I too received the comment to which Dave responded. And, I too, promised to say a little bit about the state of the legal job market. Although I think Dave is correct that many others write about this issue quite well, I also note that we have posted several pieces about legal education and shifts in how firms operate. In addition, I arranged a mobblog on legal education and cross-posted here, precisely because I think legal education will have to change. Right now a legal education bridges a gap left in undergraduate education. That gap will remain for some time. A good legal education, one where practice and theory work together to drill a student so that she has strong critical thinking skills, will serve anyone well. My instinct is that some practical business-related skills such as finance and business strategy might need to be added to the curriculum.
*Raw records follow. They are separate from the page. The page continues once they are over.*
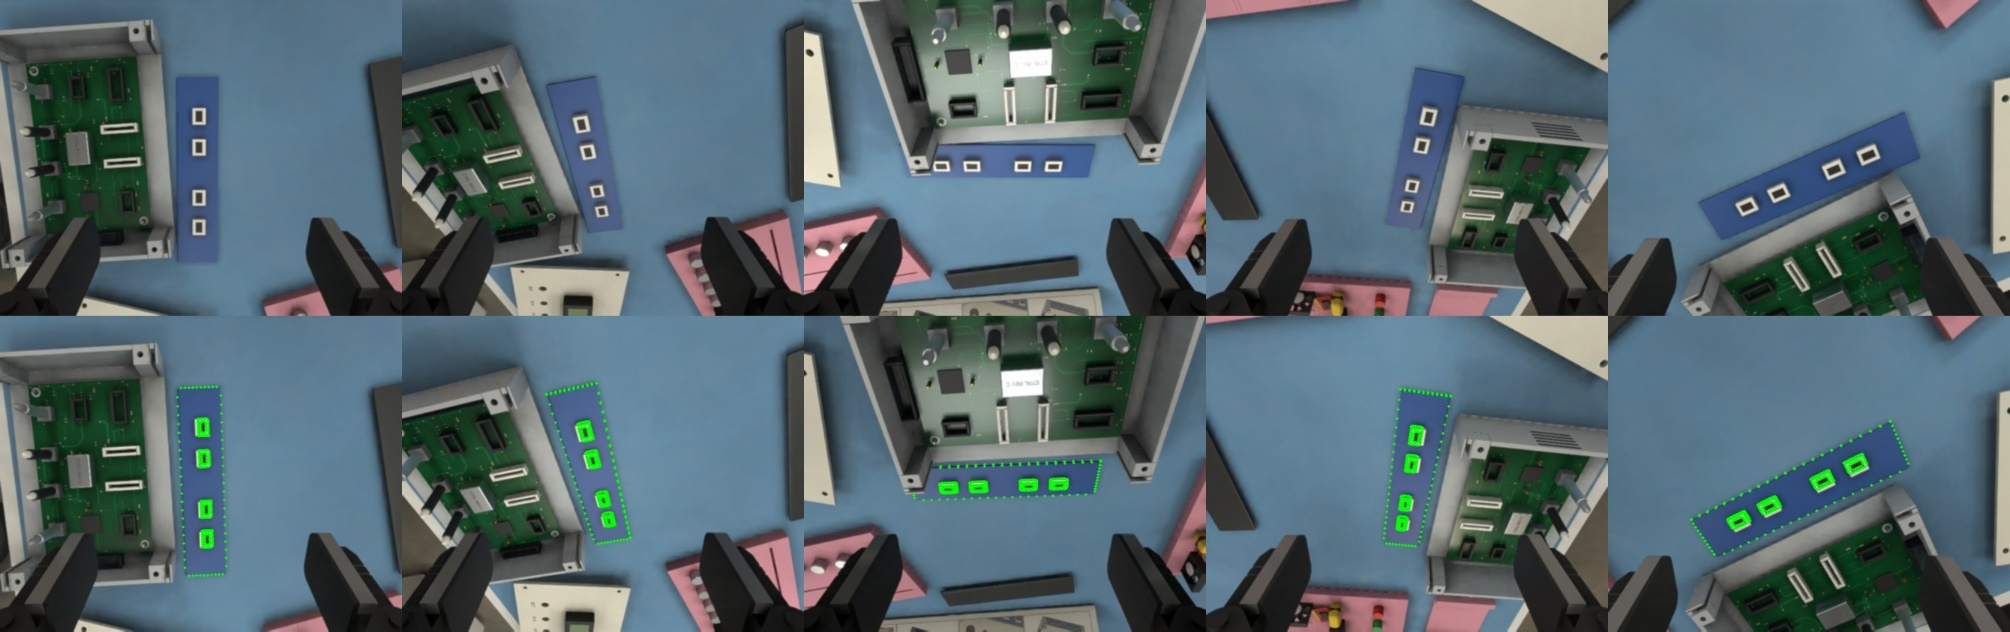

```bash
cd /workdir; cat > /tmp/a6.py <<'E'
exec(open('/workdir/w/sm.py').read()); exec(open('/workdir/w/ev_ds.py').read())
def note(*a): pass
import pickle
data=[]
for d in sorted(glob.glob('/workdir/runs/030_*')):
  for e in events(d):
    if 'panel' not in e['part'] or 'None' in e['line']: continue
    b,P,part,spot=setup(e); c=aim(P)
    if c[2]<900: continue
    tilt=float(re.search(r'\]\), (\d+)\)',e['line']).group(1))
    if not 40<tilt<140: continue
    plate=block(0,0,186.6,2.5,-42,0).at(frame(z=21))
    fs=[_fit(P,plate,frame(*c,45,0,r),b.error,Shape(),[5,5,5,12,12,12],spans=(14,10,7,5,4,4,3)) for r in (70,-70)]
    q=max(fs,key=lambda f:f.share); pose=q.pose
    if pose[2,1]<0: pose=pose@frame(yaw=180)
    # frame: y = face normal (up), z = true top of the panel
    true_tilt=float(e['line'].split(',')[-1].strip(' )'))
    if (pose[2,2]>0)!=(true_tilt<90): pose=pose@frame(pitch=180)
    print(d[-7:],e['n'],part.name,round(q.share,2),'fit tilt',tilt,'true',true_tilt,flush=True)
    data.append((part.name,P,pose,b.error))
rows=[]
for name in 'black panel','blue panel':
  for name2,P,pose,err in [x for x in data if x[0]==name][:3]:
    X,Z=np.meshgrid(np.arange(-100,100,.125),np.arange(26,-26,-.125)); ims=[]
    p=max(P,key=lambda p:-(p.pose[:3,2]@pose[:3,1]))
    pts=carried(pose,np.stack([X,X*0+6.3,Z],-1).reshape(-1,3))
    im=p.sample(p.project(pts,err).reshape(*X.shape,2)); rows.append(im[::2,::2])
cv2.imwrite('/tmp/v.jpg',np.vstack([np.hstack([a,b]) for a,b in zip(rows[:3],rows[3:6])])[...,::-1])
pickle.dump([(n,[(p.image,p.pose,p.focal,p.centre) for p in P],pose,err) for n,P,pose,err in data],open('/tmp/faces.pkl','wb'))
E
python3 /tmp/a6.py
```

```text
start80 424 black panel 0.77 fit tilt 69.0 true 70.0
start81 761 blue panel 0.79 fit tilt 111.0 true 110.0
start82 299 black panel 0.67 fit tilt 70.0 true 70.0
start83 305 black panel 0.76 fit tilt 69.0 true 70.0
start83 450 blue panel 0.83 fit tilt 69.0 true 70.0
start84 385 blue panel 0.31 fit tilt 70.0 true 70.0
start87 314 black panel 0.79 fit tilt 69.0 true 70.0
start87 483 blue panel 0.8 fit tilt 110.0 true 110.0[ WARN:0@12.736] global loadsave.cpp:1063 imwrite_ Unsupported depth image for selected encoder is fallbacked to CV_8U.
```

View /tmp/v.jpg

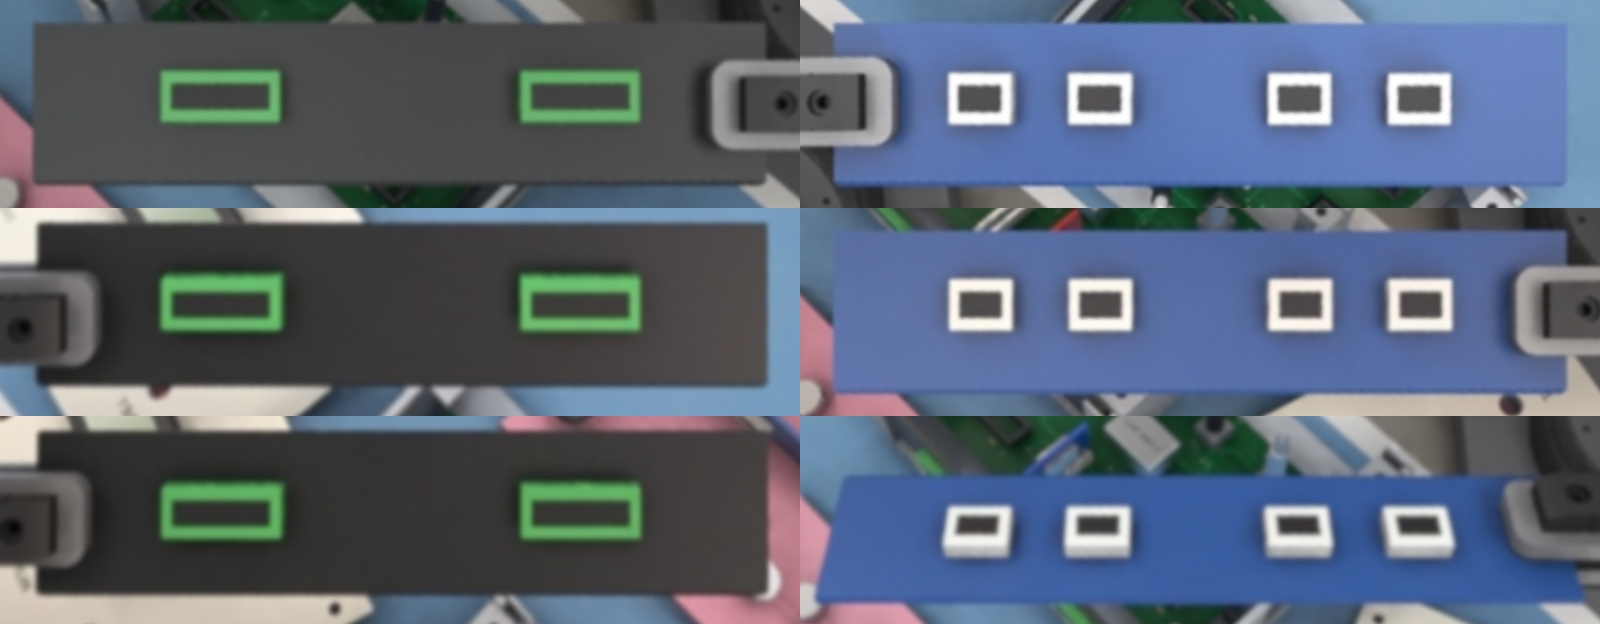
Other than that shift, the core idea of training the hell out of someone so that they can take any set of facts and principles, digest them, and fashion a strong solution, will continue to create someone who can excel in law and a variety of disciplines. Nonetheless, who is hiring and in what areas remains to be seen.

One way to think about the layoffs may be to ask whether new lawyers had a shot at the big corporate jobs. With fewer of those spots open, of course some folks who thought they were going to be in a certain field may not be. Still the question may be understood as were the majority of new lawyers going to have a shot at those jobs? And would laid-off or in-coming lawyers who had/wanted those jobs still want to be lawyers but in litigation or other areas? In many cases, the answer would seem to be yes. Then again, give overall attrition from law practice and some people’s expectations; some may turn their back on the law, if it does not offer what they want. Dave pointed to Bill Henderson’s post about firm economics. It is excellent. Take a look at the post. Note that the salary perceptions and the realities diverge. This data is out there, but many may miss it. Bill does a great job showing how law firm salaries operate. And, as I have said before, law students should expect that they will have three to six years of good, but not six figure pay, as they finish their training (think medical residency). On a different note, firms could probably take a cut in per partner profit as a way to retain associates. I doubt that will happen. It may be that the big firms’ business model will not allow for that shift, but I am not in a position to evaluate the truth of that idea.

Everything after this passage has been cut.